From the Publisher/Arnold G. York
A local Los Angeles Superior Court judge in West Los Angeles slammed the door shut last week and the City of Malibu is now officially blocked from issuing coastal permits to people who want to build in the city. Since the California Coastal Commission continues to insist it has no power to issue coastal permits in the city, if you need a coastal permit to do something there is no place you can get one until the Court of Appeals finally hears the case about the legality of the voter referendum on the Local Coastal Plan (LCP).
The judge said Malibu citizens have no right to have the LCP on the ballot, and, as long as the city is appealing his decision, it can’t issue coastal permits. Unfortunately, it could take a year, or a year-and-a-half, to get a Court of Appeals decision. So, in effect, local government in Malibu has come to a halt, at least as far as most land use is concerned. Now we have a judicially imposed moratorium, which highlights the general stupidity of letting the legal system try and work out complicated, political questions on a case-by-case basis. It’s guaranteed it will almost be invariably worked out in the most narrow, parochial and typical stupid fashion, all the while those involved insisting the law ties their hands.
The state’ turn is next
By now, even the oblivious are beginning to notice we don’t yet have a state budget, and the prospects for getting one in the immediate future seem to grow slimmer daily. The basic problem is it takes a two-thirds vote of the Legislature to get a budget passed. The Democrats, who control the Legislature don’t have quite enough votes to do it without getting five or six Republican votes, and the Republicans are not budging.
The Republicans can do this because, in the main, the Republican moderates are gone from the Legislature and the party leaders have threatened to purge anyone who breaks ranks, which in a highly partisan time like this is not just an idle threat. Fran Pavley, our Assemblymember, has an op-ed piece in this week’s issue that basically states the Democratic Party’s position, which is simply-it’s the Republican Party’s fault.
The Republican’s position is simply that the Democratic Legislature will always spend whatever it has, plus 20 percent.
There is some truth in both positions.
Behind all the posturing is the reality that we have overspent in the last few years. No one anticipated the total and rapid collapse of the Silicon Valley/dot.com economy and the state wasn’t any smarter than the rest of us. That’s the reason you’re all still holding so much crappy high-tech stock and why the state is $38 billion in the red. Normally, in a situation like this, the governor pulls everyone together in one room, bangs heads, screams, threatens, cajoles, bribes, pleads and begs, and does anything necessary to fix the situation. That, unfortunately, can’t happen in California. We have a governor who every one seems to hate, totally distrusts, and most are not the least bit inclined to talk to him. And, by the way, that’s the Democrats I’m talking about.
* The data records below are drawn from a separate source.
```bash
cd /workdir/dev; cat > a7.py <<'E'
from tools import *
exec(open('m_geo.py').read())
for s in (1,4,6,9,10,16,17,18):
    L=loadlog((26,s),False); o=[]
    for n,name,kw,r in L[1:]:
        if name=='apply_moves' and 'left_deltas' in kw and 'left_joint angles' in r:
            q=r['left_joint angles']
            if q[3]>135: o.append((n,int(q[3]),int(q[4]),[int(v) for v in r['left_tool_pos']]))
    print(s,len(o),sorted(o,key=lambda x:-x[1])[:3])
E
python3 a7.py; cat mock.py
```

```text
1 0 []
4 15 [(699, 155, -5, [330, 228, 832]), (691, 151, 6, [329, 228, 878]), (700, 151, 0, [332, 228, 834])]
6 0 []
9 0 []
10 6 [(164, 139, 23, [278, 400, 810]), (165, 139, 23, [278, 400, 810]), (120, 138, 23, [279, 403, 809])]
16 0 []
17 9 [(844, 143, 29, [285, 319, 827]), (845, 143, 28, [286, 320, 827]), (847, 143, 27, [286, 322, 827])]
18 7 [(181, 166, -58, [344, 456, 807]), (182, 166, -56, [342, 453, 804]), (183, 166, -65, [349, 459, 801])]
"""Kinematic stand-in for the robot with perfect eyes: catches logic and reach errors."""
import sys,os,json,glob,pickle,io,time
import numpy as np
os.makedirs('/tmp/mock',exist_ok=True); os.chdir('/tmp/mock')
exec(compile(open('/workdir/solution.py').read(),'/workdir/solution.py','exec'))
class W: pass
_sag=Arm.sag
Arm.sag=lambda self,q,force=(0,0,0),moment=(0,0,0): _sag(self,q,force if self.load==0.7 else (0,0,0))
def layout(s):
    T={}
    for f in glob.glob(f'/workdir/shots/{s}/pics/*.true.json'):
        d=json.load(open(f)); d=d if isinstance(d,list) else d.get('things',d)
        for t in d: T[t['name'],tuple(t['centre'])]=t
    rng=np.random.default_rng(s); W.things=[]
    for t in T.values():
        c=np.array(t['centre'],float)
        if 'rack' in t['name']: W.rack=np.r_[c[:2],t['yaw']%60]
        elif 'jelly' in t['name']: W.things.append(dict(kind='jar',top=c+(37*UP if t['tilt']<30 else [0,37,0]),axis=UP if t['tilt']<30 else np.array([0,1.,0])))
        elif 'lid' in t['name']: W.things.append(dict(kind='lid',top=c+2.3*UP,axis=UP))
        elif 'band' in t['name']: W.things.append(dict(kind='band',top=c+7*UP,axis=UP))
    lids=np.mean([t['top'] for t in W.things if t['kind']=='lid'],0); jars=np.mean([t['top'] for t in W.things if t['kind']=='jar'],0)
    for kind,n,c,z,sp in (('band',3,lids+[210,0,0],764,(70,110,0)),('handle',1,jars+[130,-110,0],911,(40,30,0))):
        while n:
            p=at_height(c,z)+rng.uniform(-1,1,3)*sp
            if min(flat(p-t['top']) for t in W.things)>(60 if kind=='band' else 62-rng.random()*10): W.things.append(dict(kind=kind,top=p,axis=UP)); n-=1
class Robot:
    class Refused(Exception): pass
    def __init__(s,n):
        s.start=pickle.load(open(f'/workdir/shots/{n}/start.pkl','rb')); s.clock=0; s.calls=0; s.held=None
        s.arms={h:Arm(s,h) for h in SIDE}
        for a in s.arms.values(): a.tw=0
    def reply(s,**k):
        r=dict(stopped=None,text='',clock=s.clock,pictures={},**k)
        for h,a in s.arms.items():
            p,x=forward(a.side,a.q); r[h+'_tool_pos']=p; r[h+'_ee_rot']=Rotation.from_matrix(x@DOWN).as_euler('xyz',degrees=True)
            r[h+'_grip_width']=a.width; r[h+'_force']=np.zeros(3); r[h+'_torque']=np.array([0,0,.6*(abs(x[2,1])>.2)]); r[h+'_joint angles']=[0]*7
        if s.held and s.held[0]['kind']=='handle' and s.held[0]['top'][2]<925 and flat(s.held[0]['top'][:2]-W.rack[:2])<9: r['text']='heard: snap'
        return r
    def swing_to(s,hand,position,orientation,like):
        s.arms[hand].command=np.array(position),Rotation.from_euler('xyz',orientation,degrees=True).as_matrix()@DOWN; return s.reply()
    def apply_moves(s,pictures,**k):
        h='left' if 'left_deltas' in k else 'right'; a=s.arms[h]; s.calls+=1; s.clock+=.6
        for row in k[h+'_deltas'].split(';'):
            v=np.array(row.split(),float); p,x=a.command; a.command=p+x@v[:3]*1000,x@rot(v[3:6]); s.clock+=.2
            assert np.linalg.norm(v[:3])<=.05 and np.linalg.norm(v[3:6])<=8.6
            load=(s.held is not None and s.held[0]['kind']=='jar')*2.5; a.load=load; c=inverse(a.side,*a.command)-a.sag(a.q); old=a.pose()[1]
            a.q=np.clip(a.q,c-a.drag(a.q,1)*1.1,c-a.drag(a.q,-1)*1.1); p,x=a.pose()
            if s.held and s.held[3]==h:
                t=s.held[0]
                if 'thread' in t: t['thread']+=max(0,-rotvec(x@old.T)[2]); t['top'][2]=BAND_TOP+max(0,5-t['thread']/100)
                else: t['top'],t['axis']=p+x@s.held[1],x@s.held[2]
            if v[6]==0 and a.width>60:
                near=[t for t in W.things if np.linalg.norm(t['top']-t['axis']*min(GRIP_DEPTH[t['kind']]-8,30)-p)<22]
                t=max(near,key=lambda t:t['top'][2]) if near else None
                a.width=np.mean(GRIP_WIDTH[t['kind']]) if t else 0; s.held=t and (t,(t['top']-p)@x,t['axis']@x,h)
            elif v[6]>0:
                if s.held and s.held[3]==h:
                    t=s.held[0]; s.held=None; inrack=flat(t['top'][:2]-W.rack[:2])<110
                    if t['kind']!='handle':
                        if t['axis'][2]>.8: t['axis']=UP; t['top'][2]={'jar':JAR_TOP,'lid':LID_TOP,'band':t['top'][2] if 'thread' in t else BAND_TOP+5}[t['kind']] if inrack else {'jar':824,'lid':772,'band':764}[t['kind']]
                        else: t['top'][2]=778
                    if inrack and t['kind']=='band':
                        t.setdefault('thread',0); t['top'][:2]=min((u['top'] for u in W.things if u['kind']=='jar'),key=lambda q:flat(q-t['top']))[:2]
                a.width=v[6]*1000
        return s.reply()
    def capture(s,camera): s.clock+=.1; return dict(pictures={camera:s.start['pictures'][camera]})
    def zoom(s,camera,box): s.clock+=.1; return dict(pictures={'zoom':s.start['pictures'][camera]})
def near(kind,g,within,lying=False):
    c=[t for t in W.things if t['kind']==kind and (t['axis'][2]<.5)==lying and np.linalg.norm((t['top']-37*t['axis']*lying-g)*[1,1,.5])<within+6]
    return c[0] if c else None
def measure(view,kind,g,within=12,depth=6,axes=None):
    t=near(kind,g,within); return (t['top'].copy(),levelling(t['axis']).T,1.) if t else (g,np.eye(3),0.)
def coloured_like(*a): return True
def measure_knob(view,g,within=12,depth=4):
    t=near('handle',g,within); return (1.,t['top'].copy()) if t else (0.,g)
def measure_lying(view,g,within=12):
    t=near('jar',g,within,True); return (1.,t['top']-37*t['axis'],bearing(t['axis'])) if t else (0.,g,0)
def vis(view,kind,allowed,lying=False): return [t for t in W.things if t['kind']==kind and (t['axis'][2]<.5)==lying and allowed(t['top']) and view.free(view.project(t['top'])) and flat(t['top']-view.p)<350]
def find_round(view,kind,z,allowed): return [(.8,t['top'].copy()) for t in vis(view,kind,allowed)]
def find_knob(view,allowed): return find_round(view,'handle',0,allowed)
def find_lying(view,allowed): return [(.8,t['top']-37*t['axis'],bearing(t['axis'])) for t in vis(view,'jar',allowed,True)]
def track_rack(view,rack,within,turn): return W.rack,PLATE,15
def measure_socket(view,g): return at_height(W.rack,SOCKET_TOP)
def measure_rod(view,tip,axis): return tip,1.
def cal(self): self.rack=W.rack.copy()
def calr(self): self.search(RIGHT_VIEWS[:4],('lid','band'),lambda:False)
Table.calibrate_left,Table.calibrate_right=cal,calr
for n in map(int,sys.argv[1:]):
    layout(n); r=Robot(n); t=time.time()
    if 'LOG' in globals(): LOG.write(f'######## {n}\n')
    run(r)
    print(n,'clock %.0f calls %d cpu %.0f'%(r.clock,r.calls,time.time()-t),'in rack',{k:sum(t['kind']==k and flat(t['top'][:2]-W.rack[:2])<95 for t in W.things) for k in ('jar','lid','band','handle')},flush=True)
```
Unless they can strike a deal quickly, state bills are not going to be paid, which means state employees will be laid off, nursing homes will be shut down and little old ladies will be kicked out into the street, people will be let out of jail, and a variety of other very drastic things that make for very bad television will take place.
This state could quickly turn into a lynch mob out for everyone’s blood.
The legislators will ultimately make a deal in Sacramento because they all have to make a deal. The recall may slow the deal down, but it can’t stop it. And, if worse comes to worse, they will go to court and some judge will make the deal for them, which, judging from the Malibu experience, is the worst of all possible alternatives. So hopefully, once they’re all through strutting and posing, they’ll make the deal-otherwise they could seriously plunge this state into a recession, or worse.